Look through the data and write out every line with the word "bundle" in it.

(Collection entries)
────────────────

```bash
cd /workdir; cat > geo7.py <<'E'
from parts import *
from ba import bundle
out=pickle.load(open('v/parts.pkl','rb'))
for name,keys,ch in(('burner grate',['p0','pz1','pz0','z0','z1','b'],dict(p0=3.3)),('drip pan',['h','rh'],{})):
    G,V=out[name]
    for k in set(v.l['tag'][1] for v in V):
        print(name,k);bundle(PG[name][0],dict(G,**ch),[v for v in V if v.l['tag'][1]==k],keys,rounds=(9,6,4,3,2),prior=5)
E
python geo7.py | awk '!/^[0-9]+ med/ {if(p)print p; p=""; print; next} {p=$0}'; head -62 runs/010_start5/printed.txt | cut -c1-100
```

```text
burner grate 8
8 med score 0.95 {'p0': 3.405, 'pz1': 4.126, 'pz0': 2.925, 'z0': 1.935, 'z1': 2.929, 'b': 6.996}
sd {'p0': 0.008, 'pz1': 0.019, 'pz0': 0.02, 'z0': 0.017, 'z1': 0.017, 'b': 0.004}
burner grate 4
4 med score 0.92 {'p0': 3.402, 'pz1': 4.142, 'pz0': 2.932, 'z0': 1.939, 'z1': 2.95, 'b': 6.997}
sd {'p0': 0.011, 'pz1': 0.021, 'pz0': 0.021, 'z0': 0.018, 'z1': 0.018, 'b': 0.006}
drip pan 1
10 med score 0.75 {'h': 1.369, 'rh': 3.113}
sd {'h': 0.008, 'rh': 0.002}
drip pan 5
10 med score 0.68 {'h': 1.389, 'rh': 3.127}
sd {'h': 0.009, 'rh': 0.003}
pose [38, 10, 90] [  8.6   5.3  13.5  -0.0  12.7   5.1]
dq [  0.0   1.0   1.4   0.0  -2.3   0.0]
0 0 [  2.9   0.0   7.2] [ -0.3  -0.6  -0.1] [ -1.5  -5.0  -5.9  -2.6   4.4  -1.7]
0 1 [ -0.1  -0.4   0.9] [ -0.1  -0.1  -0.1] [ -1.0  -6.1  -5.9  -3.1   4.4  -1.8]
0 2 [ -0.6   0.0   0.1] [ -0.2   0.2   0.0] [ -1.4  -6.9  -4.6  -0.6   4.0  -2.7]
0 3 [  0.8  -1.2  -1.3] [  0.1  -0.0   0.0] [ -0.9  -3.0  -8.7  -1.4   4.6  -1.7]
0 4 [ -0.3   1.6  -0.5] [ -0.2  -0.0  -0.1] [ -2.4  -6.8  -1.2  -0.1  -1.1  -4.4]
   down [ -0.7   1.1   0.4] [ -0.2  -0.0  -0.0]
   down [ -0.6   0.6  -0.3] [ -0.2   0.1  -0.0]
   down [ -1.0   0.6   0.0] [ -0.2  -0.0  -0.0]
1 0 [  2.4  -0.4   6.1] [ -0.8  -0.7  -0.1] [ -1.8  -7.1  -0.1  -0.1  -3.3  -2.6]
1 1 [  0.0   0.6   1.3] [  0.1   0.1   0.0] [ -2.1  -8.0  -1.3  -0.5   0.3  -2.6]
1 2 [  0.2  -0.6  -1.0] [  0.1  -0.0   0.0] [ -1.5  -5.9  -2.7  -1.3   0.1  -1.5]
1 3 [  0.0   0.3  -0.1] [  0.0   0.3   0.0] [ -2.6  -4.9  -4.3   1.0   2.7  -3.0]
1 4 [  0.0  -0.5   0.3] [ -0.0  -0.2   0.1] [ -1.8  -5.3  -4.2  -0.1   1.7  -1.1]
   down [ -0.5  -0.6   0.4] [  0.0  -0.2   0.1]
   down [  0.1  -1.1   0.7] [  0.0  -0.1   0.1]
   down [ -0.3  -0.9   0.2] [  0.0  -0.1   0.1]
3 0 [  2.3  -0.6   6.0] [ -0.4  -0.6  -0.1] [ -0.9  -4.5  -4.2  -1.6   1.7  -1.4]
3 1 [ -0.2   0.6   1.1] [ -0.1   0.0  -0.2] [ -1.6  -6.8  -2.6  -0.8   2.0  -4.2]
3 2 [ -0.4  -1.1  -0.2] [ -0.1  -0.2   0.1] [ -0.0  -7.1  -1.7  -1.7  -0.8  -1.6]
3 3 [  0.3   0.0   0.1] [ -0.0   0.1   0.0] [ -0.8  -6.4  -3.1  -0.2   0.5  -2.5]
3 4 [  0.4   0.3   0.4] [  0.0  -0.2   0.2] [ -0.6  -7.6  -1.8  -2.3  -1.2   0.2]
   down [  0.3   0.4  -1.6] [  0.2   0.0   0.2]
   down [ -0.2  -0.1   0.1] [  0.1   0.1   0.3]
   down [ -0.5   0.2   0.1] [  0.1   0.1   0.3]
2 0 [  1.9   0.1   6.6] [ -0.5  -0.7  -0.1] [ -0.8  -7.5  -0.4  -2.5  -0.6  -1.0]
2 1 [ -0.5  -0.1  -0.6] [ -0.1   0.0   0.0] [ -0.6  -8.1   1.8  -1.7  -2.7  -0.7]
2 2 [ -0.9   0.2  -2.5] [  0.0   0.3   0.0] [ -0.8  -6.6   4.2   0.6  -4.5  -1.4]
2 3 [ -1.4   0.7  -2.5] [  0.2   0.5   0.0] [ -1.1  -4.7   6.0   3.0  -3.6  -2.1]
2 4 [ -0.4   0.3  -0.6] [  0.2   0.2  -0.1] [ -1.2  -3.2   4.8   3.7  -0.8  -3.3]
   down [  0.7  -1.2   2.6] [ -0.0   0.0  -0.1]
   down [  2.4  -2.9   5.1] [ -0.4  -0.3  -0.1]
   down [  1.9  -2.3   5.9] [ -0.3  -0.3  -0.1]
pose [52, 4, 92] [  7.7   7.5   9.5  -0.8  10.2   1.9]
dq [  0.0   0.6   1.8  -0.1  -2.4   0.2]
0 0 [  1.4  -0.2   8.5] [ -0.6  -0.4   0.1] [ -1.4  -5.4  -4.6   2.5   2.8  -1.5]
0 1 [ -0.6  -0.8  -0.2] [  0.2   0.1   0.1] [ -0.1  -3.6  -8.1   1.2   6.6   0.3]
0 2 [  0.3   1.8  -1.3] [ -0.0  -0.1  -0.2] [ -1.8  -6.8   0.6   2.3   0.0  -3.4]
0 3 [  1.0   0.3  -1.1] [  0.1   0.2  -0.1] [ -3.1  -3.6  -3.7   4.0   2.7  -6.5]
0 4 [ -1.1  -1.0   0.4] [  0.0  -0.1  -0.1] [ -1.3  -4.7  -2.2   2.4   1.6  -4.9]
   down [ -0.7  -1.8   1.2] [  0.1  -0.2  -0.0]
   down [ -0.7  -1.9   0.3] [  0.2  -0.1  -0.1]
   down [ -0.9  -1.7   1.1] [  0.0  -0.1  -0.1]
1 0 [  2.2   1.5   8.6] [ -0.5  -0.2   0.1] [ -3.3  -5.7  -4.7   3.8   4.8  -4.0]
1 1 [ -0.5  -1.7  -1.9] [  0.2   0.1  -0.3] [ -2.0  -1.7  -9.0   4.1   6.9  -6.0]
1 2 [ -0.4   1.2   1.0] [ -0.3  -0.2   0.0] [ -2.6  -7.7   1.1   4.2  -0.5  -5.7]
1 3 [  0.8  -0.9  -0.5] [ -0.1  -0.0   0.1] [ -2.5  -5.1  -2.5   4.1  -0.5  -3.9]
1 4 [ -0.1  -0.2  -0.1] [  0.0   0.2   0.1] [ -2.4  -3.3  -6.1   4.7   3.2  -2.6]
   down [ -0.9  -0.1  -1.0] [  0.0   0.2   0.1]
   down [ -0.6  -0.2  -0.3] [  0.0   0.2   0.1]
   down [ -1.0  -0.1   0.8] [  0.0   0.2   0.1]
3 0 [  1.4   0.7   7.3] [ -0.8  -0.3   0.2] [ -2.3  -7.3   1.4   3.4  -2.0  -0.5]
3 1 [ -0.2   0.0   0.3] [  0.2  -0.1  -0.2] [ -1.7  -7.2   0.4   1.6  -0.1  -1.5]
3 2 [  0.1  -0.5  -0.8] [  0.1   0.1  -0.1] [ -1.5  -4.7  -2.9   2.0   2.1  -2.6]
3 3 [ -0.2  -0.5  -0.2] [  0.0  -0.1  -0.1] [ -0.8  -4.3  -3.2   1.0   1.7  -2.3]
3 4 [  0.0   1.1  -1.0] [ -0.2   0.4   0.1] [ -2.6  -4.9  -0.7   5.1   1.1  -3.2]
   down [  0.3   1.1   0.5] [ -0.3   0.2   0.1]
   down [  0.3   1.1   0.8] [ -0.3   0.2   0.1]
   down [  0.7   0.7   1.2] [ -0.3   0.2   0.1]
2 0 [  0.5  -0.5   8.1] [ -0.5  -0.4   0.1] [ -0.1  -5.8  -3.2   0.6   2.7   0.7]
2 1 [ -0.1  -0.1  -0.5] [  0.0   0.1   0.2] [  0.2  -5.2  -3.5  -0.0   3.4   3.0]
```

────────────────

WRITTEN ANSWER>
from ba import bundle
        print(name,k);bundle(PG[name][0],dict(G,**ch),[v for v in V if v.l['tag'][1]==k],keys,rounds=(9,6,4,3,2),prior=5)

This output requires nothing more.